Wali of Algiers Province
- In office October 24, 2013 – April 22, 2019
- President: Abdelaziz Bouteflika
- Preceded by: Mohamed Kebir Addou
- Succeeded by: Abdelhalek Sayouda

Wali of Sétif Province
- In office September 30, 2010 – October 24, 2013
- Preceded by: Noureddine Bedoui
- Succeeded by: Mohamed Bouderbali

Wali of M'Sila Province
- In office August 21, 1991 – 1996
- Preceded by: Said Madjid Ouadi
- Succeeded by: Zaccari Tektouf

Personal details
- Born: November 15, 1949 (age 76) Ouargla, French Algeria (now Algeria)
- Party: FLN

= Abdelkader Zoukh =

Algerian politician

Abdelkader Zoukh is a former Algerian politician who served as the wali of Algiers from 2013 to 2019, and also as the wali of M'Sila, Aïn Témouchent, Mostaganem, Oran, and Sétif between 1991 and 2013. Zoukh was dismissed from his post as wali of Algiers due to the Hirak protest movement against the Algerian government that broke out in 2019, and was later sentenced to several years in prison for a variety of corruption cases.

== Biography ==
Zoukh was born in Ouargla, French Algeria on November 15, 1949. He graduated from the National School of Administration in 1982. His first administrative position was as the wali of M'Sila Province between August 21, 1991, and 1996. Between 1996 and August 22, 1999, he served as the wali of Aïn Témouchent, and then as wali of Mostaganem Province from 1999 to August 17, 2004. Between 2004 and August 11, 2005, Zoukh served as the wali of Oran Province, and later as wali of Médéa Province from 2005 to September 30, 2010.

Zoukh was appointed wali of Sétif Province in 2010, and remained in that position until October 24, 2013, when he was appointed the wali of Algiers Province by President Abdelaziz Bouteflika.

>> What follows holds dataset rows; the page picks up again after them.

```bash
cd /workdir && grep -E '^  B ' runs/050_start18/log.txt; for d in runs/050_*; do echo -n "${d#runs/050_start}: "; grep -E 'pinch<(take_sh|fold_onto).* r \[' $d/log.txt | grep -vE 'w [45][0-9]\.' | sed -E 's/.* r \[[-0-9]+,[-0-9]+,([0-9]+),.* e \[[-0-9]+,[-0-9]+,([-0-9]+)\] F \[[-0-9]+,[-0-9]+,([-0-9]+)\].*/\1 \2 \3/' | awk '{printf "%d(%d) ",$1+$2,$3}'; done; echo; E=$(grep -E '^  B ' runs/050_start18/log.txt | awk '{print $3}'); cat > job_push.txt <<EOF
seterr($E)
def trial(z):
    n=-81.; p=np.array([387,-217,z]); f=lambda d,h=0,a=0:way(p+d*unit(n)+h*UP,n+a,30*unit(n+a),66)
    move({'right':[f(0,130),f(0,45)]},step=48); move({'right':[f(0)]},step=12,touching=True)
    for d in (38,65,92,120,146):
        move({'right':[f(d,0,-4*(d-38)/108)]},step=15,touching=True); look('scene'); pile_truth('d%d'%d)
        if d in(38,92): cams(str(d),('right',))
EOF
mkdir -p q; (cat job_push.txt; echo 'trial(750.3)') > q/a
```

As wali of Algiers, Zoukh was accused of corruption by various Algerian authorities. Zoukh was dismissed from his post as wali of Algiers on April 22, 2019, two months into the Hirak protest movement against the Bouteflika government. His dismissal was announced just five hours after the collapse of a building in the lower Casbah that killed five people.

Zoukh was referred to the Algerian supreme court for corruption in the aftermath of Hirak on May 26, 2019. On June 6, he was officially retired via a presidential decree, and his position as wali was replaced by Abdelhalek Sayouda. On June 17, he was placed under judicial supervision due to several corruption cases made against him. On December 5, 2020, Zoukh was sentenced to five years in prison due to granting privileges to the family of prominent Algerian general Abdelghani Hamel, and another four years in prison for a similar case involving Mahieddine Tahkout's family. Zoukh was sentenced to another four years in prison on December 29, 2020, due to his abuse of office in favor of Ali Haddad.

In a new trial in December 2021, Zoukh's prison sentence in the case regarding Hamel was reduced to one year, the case involving Haddad was reduced to three years, and the case involving Tahkout was reduced to three years. On May 5, 2022, Zoukh was sentenced to two more years in prison for a corruption case involving Zoukh granting privileges to the company Ennahar. On January 26, 2023, Zoukh was sentenced to three more years in prison and forced to pay a fine of 200,000 Algerian dinars over abusing his office to aid the son of General Belksir.